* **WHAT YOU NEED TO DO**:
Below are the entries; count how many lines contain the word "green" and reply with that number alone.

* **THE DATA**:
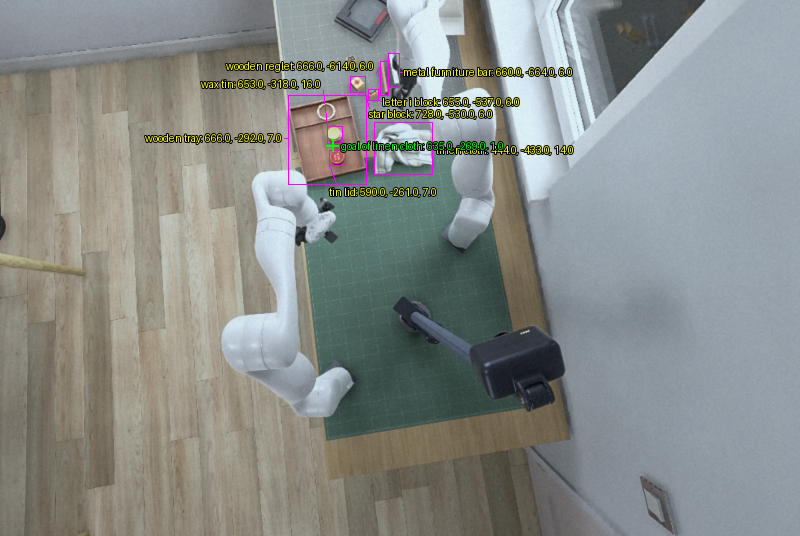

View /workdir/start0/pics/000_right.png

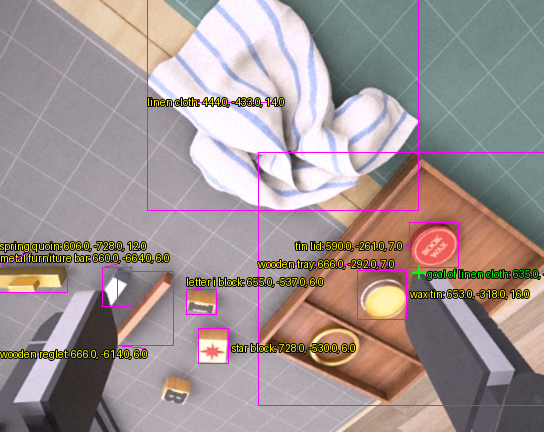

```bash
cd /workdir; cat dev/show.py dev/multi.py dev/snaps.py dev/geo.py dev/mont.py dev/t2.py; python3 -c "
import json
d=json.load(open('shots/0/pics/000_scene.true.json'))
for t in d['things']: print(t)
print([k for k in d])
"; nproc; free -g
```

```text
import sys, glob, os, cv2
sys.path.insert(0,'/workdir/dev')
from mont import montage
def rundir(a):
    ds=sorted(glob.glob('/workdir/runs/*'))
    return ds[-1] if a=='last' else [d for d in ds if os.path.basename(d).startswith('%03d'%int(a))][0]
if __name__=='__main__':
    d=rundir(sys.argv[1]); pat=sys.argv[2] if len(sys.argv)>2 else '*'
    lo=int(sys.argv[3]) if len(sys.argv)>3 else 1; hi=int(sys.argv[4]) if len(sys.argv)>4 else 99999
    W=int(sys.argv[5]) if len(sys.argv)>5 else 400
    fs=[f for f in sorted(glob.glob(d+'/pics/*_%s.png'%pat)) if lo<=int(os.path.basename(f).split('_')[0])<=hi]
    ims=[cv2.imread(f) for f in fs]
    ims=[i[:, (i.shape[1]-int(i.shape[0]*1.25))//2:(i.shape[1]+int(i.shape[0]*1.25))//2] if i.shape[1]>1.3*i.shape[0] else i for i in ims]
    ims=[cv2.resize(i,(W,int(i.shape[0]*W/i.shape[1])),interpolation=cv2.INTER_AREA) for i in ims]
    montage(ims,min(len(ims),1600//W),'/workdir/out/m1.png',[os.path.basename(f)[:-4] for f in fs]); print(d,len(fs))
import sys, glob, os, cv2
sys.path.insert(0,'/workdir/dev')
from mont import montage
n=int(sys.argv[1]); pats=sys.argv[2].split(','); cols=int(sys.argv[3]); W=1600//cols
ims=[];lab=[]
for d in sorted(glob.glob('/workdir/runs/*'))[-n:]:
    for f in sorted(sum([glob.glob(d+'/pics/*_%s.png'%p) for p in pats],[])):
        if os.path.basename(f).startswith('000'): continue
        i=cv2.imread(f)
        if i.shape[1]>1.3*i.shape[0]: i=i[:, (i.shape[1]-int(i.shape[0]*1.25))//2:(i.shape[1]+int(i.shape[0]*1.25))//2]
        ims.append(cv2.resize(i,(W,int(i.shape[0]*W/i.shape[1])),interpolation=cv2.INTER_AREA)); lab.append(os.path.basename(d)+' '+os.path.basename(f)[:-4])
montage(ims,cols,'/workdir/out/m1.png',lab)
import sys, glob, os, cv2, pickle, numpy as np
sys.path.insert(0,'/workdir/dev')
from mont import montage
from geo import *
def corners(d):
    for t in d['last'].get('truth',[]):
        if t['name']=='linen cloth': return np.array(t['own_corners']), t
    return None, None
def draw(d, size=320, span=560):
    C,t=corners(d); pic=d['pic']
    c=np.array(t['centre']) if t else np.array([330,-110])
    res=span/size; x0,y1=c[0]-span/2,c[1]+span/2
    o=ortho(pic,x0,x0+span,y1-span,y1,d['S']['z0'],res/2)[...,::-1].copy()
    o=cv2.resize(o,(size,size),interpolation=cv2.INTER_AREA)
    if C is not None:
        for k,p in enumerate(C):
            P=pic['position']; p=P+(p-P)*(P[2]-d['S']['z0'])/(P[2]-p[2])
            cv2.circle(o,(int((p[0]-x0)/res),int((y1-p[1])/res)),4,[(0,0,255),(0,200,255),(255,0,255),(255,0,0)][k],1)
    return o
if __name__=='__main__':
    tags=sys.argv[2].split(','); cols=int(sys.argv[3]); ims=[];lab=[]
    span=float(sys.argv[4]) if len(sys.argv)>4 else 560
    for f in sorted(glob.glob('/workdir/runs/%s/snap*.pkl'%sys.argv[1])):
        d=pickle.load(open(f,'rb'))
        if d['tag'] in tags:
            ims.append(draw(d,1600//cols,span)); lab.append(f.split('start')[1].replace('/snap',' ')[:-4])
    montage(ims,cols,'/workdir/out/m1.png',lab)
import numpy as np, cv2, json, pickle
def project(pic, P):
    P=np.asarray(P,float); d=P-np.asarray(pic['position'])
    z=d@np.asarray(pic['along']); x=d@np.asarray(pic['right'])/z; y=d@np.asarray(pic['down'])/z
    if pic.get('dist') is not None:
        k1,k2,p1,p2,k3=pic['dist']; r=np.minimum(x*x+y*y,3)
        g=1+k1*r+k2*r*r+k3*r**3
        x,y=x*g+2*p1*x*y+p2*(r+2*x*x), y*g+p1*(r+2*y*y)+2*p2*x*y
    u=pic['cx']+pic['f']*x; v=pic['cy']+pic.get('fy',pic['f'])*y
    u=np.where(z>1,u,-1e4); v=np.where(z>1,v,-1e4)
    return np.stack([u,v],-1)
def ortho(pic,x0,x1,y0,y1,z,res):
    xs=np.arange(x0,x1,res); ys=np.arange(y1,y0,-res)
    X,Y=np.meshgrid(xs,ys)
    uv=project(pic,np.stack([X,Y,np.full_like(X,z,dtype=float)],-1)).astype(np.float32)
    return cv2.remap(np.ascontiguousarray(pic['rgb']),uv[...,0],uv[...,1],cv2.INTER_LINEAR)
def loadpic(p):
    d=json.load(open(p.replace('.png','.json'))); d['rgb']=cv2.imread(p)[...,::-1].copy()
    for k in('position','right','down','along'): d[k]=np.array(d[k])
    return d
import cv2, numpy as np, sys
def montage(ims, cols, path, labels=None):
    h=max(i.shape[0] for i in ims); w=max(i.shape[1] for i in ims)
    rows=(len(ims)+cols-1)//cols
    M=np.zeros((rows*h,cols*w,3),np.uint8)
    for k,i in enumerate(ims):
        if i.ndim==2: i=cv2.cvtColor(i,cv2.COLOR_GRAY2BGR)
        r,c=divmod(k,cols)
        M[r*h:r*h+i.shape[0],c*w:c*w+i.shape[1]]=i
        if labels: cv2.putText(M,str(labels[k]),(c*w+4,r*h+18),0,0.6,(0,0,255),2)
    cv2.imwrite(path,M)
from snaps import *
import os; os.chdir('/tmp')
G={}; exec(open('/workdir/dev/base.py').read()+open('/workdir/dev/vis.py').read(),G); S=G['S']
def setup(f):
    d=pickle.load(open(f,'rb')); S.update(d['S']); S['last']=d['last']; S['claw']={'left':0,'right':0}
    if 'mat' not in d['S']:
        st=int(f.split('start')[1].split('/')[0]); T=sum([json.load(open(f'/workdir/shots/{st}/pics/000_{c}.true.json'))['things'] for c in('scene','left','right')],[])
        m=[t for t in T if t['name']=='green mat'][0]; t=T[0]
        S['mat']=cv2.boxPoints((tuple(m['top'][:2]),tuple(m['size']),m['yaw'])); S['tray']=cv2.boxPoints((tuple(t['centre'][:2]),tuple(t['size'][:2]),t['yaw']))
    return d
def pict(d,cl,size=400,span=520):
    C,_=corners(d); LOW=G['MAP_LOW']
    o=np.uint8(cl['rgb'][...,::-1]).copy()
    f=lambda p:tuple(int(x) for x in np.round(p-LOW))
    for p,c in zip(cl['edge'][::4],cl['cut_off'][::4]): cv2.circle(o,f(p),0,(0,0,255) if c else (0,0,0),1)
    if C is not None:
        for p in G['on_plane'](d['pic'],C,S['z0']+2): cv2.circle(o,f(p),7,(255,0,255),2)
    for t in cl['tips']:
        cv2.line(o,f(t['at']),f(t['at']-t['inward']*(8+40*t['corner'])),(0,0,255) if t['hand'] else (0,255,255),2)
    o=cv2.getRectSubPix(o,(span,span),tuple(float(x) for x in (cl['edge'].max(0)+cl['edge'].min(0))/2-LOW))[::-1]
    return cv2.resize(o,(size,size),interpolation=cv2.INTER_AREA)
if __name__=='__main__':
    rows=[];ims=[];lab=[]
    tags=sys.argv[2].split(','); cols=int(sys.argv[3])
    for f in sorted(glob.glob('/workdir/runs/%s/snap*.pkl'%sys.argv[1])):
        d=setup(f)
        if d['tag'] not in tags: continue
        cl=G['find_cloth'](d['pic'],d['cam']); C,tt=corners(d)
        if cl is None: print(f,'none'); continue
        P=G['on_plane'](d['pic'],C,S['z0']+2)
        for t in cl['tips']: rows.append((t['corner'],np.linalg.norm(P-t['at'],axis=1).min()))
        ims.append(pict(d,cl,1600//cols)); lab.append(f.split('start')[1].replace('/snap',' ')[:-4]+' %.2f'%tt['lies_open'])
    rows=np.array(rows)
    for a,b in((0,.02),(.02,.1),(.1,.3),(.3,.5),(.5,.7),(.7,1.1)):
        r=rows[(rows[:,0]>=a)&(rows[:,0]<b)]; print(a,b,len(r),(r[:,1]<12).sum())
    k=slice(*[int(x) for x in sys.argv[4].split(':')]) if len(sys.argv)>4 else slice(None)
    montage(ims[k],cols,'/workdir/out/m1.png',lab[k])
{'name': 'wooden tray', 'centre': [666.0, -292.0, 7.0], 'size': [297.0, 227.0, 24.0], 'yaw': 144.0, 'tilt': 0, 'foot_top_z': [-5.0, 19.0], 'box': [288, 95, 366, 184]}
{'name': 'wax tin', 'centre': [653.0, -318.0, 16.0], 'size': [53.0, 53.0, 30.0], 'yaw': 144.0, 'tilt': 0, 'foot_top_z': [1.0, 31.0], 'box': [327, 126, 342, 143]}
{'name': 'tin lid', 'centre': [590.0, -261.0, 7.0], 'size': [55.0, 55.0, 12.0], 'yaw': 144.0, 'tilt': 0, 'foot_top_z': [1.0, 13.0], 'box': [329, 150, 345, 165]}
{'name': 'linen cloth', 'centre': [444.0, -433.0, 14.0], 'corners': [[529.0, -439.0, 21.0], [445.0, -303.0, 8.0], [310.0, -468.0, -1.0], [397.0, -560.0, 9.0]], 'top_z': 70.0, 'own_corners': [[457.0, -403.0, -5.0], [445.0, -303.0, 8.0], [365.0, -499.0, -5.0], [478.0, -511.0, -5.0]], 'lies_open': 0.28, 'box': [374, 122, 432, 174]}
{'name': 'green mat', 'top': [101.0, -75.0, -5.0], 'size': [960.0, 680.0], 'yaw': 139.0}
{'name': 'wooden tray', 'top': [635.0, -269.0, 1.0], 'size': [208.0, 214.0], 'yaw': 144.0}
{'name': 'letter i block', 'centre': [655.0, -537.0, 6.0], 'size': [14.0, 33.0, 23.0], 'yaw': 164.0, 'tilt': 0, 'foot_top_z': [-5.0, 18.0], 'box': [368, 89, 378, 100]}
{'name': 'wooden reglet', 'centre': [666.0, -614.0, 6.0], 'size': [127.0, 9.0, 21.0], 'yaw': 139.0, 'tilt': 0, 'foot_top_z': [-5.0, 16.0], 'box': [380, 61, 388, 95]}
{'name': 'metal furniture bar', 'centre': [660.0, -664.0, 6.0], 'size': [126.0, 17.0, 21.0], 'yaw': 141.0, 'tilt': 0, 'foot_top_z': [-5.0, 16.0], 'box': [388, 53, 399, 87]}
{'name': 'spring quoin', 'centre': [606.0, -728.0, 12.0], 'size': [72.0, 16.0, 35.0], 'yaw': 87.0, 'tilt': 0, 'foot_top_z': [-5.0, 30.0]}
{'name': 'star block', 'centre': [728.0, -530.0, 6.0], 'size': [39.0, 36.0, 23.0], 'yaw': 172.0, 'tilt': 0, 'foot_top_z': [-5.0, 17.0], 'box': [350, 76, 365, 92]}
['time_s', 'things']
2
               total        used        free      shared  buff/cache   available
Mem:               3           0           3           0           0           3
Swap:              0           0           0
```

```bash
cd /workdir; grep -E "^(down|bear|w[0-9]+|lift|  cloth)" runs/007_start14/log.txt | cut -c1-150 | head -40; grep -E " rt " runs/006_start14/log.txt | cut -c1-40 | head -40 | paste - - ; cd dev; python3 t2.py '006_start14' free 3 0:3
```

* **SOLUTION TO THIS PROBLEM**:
2